Operation Bia II sees Ghana police rescue 116 children from forced labour in fishing industry with INTERPOL support

25 May 2011

ACCRA, Ghana – Police in Ghana have rescued 116 children who had been trafficked to work as forced labourers in the fishing industry along the country’s Volta Lake area, in an operation coordinated by INTERPOL which also resulted in 28 arrests and convictions. The rescued children were aged between 5 and 17.

Some 80 Ghanaian law enforcement officers participated in Operation Bia II (6-13 May) during which police teams simultaneously targeted selected fishing communities believed to be using illegal child labour. Officers from INTERPOL’s National Central Bureau in Accra joined the operation, which also involved specialist officers from INTERPOL’s General Secretariat headquarters in Lyon. The children were taken into care following the operation which received support from the health, immigration and social affairs ministries, in addition to non governmental organizations and social workers.

The 28 individuals arrested during the operation were sentenced to 16 months imprisonment each after the accused pleaded guilty to exposing children to danger and engaging minors in hazardous activities. The operation revealed that 15 of the rescued children had been trafficked from other regions of Ghana.

“The success of Operation Bia II in identifying and rescuing children who were being forced to work in exploitative conditions is a robust start in identifying, disrupting and dismantling such activities and will lead to hundreds more children being saved,” said Jon Eyers, Assistant Director of INTERPOL’s Trafficking in Human Beings unit.
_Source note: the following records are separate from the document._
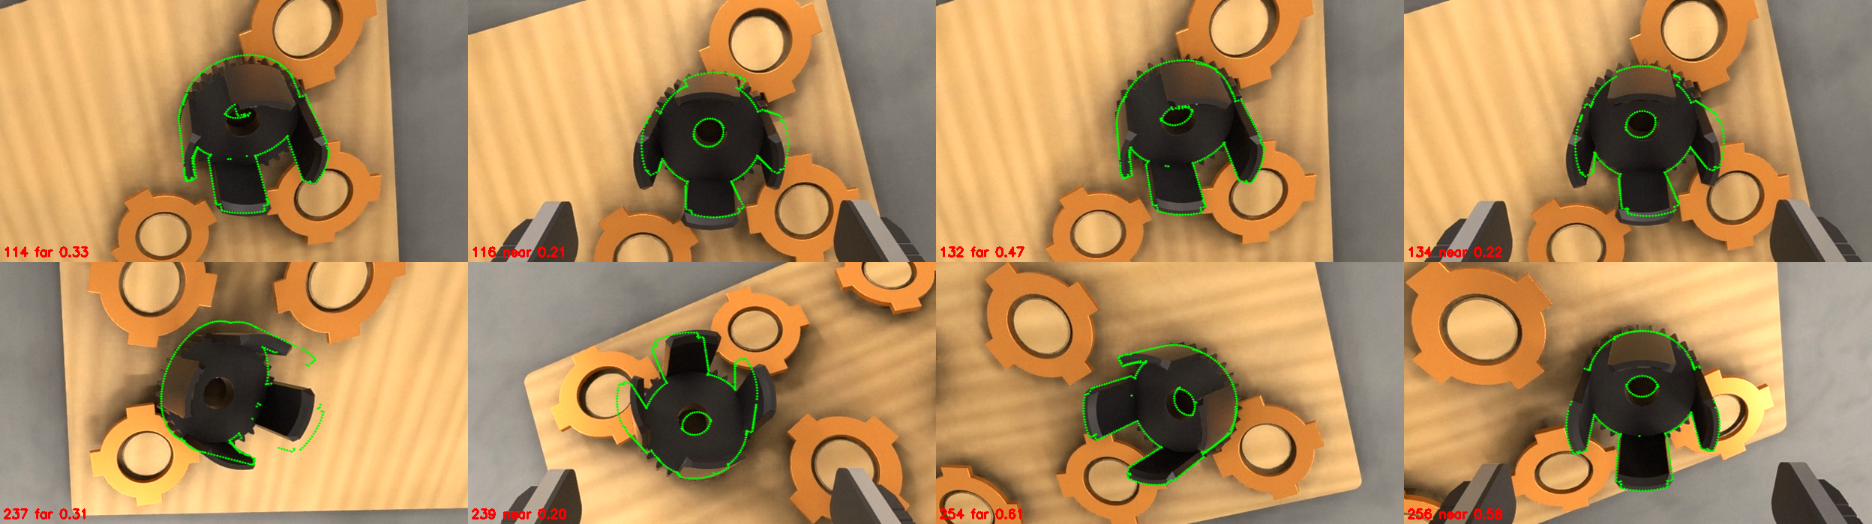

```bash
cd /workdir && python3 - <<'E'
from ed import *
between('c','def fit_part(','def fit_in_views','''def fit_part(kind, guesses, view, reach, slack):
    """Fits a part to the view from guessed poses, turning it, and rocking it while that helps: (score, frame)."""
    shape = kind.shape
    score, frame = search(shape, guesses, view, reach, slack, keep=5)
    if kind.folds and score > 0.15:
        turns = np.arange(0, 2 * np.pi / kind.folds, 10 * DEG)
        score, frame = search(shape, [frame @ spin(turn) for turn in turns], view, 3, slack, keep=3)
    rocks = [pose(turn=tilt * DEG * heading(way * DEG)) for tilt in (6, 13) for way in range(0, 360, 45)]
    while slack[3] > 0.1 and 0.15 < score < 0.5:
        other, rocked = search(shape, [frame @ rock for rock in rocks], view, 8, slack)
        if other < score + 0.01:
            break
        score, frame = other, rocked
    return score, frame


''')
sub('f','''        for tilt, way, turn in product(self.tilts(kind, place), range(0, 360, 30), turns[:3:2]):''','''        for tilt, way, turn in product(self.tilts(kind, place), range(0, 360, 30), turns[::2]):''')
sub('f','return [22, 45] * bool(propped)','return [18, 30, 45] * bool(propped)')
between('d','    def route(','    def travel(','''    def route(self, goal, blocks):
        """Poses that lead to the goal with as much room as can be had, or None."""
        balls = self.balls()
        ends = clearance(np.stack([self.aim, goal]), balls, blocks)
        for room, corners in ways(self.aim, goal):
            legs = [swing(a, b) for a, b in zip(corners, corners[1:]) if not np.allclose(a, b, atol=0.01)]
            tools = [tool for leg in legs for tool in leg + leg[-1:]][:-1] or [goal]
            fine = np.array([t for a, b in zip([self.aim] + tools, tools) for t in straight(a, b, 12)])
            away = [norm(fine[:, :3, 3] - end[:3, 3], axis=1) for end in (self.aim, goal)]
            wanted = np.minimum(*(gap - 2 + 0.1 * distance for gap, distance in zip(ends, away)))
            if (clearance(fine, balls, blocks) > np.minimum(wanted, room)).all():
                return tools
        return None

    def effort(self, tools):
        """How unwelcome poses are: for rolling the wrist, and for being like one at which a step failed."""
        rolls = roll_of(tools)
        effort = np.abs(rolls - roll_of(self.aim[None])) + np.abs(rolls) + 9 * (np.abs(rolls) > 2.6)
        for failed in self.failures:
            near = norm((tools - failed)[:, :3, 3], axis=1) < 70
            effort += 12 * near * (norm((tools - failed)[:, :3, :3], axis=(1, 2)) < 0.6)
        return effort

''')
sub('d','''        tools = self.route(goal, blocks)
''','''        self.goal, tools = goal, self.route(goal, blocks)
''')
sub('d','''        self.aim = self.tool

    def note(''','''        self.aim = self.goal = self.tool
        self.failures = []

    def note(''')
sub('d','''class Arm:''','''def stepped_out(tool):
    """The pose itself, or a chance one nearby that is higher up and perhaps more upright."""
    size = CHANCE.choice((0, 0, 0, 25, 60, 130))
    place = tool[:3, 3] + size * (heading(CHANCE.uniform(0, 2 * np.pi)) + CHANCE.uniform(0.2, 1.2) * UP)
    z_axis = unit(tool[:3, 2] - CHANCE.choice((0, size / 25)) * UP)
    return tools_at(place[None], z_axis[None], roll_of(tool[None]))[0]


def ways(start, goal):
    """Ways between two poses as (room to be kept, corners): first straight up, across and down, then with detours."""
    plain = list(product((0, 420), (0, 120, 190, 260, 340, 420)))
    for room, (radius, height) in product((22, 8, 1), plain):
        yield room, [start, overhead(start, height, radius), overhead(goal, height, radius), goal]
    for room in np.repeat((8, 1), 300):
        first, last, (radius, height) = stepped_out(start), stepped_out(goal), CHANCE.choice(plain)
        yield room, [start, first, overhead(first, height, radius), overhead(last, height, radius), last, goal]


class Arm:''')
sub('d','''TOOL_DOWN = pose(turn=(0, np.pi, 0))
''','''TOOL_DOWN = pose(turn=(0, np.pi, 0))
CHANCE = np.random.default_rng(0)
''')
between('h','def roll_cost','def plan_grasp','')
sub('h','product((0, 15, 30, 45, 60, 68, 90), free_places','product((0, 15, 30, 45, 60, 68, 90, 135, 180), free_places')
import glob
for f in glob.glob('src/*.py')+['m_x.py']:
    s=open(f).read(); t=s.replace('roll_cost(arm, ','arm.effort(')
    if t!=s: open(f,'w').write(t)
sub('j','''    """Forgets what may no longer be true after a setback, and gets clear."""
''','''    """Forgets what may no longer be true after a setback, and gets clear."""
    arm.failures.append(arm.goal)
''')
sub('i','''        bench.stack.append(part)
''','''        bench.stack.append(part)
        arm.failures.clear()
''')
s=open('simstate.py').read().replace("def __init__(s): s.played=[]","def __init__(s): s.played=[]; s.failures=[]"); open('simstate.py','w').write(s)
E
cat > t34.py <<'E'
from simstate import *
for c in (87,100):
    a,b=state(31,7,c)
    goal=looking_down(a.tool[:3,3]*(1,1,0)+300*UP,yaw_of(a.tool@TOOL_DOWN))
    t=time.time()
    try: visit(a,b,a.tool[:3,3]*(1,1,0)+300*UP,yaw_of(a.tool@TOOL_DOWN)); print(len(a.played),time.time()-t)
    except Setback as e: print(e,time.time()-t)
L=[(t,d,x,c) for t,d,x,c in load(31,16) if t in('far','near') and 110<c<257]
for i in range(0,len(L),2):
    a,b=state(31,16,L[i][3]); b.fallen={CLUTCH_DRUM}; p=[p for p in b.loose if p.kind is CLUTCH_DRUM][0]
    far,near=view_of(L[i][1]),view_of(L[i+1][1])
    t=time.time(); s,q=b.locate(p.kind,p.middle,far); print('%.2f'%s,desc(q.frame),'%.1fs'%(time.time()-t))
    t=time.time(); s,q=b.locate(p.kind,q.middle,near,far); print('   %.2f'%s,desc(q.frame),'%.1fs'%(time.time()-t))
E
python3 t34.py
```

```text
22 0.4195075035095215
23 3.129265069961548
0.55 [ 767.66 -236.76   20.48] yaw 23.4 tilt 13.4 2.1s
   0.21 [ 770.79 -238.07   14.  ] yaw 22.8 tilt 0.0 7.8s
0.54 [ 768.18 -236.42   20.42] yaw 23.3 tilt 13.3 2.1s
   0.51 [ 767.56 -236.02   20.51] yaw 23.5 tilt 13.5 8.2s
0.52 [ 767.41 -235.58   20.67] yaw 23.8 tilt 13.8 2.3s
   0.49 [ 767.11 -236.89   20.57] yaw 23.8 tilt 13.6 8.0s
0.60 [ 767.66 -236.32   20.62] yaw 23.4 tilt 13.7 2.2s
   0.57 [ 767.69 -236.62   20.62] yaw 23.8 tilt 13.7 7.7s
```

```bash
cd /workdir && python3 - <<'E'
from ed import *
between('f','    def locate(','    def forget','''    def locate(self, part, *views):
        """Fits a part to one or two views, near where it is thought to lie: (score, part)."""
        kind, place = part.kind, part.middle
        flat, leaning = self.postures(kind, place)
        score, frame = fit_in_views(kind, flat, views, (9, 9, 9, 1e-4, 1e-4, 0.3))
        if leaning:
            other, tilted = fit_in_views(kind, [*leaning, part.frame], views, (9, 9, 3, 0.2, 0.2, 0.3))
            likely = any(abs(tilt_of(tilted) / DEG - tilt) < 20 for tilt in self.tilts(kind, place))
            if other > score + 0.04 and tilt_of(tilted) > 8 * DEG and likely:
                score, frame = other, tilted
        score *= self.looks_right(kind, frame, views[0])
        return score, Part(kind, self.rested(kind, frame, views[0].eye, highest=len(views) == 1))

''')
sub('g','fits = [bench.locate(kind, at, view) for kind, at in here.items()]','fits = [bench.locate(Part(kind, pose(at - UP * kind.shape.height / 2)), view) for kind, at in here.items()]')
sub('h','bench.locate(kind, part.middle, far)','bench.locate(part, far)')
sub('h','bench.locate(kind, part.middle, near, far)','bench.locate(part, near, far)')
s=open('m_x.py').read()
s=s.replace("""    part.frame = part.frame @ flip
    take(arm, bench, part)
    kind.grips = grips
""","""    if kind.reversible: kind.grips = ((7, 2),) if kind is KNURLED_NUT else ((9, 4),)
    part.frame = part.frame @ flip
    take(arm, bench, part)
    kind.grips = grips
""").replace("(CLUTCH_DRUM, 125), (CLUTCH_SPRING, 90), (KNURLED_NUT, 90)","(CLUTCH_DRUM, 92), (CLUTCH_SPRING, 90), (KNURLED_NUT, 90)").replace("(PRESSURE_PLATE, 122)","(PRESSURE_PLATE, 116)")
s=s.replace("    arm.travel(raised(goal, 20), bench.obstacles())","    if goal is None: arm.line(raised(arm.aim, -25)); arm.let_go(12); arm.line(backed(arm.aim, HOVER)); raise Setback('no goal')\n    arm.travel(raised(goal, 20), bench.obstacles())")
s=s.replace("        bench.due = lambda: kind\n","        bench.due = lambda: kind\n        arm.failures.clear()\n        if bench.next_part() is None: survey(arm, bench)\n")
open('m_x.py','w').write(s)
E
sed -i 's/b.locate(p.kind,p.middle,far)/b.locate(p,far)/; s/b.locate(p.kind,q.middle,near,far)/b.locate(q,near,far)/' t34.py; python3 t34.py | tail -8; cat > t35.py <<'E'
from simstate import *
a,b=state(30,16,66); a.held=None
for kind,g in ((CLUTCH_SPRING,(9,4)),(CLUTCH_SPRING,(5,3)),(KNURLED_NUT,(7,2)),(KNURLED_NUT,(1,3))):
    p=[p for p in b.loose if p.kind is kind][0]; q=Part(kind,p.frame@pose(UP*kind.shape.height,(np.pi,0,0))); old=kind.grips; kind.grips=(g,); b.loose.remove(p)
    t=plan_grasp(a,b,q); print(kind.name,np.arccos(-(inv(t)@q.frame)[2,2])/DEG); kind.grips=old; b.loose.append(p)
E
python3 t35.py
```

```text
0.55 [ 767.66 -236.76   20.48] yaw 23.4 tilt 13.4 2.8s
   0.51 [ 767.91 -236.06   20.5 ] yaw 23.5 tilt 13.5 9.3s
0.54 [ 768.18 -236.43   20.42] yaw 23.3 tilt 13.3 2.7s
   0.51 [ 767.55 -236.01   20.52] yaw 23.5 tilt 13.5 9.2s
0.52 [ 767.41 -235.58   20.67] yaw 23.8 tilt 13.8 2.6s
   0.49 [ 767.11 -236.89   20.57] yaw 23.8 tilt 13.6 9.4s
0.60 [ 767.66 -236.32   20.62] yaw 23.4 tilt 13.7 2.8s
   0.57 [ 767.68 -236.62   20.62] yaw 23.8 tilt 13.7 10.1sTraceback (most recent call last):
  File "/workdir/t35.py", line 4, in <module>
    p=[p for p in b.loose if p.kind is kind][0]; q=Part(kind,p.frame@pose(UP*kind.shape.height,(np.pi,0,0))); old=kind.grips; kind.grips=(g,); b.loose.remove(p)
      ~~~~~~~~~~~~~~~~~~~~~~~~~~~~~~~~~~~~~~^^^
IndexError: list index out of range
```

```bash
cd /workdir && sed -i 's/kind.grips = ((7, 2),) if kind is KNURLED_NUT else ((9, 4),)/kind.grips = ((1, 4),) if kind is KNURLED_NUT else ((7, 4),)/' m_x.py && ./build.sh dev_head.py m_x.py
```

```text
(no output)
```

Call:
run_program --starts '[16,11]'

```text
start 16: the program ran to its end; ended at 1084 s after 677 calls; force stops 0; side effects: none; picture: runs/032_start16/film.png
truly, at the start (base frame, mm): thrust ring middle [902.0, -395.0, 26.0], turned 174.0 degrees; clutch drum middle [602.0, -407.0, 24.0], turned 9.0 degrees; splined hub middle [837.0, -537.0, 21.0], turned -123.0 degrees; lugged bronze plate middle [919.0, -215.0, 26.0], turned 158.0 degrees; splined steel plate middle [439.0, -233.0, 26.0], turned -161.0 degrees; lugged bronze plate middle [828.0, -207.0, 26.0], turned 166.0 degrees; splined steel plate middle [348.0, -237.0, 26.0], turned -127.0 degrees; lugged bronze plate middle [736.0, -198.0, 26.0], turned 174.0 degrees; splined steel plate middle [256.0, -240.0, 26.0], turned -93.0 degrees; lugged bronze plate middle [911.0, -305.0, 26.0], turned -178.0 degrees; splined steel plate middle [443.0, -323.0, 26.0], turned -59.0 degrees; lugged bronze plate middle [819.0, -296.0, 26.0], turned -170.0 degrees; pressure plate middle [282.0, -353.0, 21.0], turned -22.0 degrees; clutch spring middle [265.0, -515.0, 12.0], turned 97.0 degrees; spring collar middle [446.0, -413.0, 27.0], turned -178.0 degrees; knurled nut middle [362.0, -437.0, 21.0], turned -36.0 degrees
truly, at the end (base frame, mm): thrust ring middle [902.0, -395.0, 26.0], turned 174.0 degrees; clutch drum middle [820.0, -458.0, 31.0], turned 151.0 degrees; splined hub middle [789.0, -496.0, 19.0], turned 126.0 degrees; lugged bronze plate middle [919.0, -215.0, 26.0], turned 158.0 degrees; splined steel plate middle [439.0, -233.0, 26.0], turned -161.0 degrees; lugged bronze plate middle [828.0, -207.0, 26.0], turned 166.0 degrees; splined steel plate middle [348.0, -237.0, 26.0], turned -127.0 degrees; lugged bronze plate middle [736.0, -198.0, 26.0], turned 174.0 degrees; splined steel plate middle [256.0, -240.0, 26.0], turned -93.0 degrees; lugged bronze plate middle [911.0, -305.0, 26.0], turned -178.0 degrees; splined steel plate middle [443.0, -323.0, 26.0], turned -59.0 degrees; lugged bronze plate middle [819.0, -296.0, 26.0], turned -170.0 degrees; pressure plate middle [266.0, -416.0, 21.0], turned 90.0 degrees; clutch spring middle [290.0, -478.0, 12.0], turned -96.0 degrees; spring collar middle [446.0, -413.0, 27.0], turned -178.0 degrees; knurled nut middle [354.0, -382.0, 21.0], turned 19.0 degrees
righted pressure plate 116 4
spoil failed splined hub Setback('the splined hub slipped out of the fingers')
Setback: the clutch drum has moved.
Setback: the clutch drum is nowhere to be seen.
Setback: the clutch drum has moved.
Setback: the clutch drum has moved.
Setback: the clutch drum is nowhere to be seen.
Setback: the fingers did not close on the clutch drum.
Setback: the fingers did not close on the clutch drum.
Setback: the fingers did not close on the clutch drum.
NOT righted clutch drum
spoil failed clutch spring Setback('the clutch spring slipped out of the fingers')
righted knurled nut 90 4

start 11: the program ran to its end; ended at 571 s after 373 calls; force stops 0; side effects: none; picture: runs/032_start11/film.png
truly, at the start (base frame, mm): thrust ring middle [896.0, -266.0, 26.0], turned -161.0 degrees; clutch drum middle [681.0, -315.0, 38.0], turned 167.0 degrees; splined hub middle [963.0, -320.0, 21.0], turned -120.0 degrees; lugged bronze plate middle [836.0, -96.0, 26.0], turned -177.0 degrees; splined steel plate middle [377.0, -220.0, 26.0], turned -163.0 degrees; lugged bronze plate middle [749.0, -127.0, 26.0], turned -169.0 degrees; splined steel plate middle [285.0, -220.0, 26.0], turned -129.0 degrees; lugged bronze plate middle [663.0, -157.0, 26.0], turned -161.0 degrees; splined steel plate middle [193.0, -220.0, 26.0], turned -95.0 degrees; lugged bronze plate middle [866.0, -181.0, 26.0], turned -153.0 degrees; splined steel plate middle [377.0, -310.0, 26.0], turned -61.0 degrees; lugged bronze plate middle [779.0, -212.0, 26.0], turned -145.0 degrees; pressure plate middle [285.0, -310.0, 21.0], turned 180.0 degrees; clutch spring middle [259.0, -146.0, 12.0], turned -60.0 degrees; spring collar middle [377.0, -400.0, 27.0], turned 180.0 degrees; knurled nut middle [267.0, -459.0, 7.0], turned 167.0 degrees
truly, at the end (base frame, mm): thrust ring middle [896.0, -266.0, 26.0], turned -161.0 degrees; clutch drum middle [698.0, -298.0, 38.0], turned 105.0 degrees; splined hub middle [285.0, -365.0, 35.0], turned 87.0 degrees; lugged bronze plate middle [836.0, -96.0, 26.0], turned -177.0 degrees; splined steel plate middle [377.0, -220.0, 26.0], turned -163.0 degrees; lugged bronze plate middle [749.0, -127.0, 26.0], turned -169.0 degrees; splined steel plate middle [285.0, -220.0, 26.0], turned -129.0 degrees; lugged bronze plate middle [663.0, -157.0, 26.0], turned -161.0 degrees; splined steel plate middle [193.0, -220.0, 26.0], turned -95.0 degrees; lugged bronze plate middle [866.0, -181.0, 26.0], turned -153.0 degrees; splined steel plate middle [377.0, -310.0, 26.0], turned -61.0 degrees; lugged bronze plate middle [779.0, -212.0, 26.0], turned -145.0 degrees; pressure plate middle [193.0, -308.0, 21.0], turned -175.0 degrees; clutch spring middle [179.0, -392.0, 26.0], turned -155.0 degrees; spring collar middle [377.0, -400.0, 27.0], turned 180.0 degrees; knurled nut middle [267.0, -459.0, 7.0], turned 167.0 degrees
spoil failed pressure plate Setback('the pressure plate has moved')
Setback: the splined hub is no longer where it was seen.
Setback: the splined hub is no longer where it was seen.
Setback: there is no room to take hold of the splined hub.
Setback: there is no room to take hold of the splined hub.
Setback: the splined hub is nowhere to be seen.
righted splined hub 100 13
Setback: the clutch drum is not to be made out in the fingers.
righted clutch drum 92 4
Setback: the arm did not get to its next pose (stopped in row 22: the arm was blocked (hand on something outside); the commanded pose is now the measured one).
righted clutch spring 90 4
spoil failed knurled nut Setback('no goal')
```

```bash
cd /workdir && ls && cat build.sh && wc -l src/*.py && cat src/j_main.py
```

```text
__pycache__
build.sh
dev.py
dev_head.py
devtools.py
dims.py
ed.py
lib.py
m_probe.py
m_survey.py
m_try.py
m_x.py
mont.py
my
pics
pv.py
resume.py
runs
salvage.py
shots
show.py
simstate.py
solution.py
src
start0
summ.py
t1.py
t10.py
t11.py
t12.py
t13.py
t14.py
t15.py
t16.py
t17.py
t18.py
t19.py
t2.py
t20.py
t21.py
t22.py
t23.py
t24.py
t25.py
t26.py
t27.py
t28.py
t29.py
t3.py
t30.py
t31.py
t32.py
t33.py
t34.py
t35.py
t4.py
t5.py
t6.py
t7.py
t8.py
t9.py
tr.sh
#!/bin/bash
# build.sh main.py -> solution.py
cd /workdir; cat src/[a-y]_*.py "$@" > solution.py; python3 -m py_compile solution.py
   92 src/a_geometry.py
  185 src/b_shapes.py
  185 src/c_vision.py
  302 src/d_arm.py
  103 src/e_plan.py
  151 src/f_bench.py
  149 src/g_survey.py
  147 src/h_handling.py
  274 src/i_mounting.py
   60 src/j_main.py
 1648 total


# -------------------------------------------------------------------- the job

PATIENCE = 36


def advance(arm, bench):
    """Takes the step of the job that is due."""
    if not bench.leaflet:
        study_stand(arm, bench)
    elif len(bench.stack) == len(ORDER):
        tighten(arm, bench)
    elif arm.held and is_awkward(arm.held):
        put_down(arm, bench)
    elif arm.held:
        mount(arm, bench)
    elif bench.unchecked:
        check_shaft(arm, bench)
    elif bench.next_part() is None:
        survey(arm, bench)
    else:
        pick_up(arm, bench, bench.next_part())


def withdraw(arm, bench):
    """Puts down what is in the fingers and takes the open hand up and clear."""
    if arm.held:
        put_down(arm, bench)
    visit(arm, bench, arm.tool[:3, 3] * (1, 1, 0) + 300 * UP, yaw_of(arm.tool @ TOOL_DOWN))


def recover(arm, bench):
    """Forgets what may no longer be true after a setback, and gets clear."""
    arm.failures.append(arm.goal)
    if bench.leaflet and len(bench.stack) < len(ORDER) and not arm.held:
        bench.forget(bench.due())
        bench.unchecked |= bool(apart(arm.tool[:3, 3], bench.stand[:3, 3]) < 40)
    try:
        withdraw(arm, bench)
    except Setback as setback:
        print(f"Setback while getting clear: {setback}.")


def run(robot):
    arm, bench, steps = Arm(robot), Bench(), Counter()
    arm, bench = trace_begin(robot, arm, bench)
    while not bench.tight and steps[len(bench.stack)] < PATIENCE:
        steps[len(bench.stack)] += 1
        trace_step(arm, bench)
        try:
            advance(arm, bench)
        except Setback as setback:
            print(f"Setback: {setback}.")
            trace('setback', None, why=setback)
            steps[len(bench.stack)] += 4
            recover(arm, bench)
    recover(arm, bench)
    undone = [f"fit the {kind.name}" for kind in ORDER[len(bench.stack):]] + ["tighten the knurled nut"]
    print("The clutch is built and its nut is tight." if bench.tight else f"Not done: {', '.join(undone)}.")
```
“Operation Bia II clearly shows what can be achieved through the co-ordination of resources and the delivery of a multi-faceted capacity building and operational strategy to assist national police in protecting children from trafficking and exploitation”, added Mr Eyers.

With INTERPOL having previously coordinated Operation Bia in Cote d’Ivoire, Operation Cascades in Burkina Faso and Operation Bana in Gabon – resulting in the rescue of hundreds of children from human trafficking and forced labour – Operation Bia II is part of a series of such operations aiming to rescue children and to carry out awareness campaigns on these issues across this region of Africa.

In this respect, the Director of the Ghana Police Service Anti-Human Trafficking Unit, Patience Quaye, described Operation Bia II as ‘a call to action’.

“Operation Bia II is a wake-up call for everybody in the country. The government, law enforcement, and partners across all sectors need to come together and collaborate as one to prevent children from being exploited by individuals who are violating their human rights,” said Ms Quaye.  

Prior to Operation Bia II, training workshops were organized by the Anti Human Trafficking Unit of the Ghana Police Service, in conjunction with officers from INTERPOL’s National Central Bureau in Accra and INTERPOL headquarters in Lyon, to ensure that officers for the operational phases were trained in a range of skills including specialist interview techniques specific to human trafficking investigations.

A separate operation across Accra City also saw officers from a variety of law enforcement agencies and social services interview 120 sex workers to determine if they were part of a wider human trafficking network operating in Ghana. As a result 29 of these were found to be minors who were being sexually exploited and were taken to shelters and housed by local social services, with separate investigations continuing on the human trafficking networks involved in these operations. Capacity building initiatives also took place at Accra International Airport, with training given to border security officials on identifying and interdicting human smuggling activities.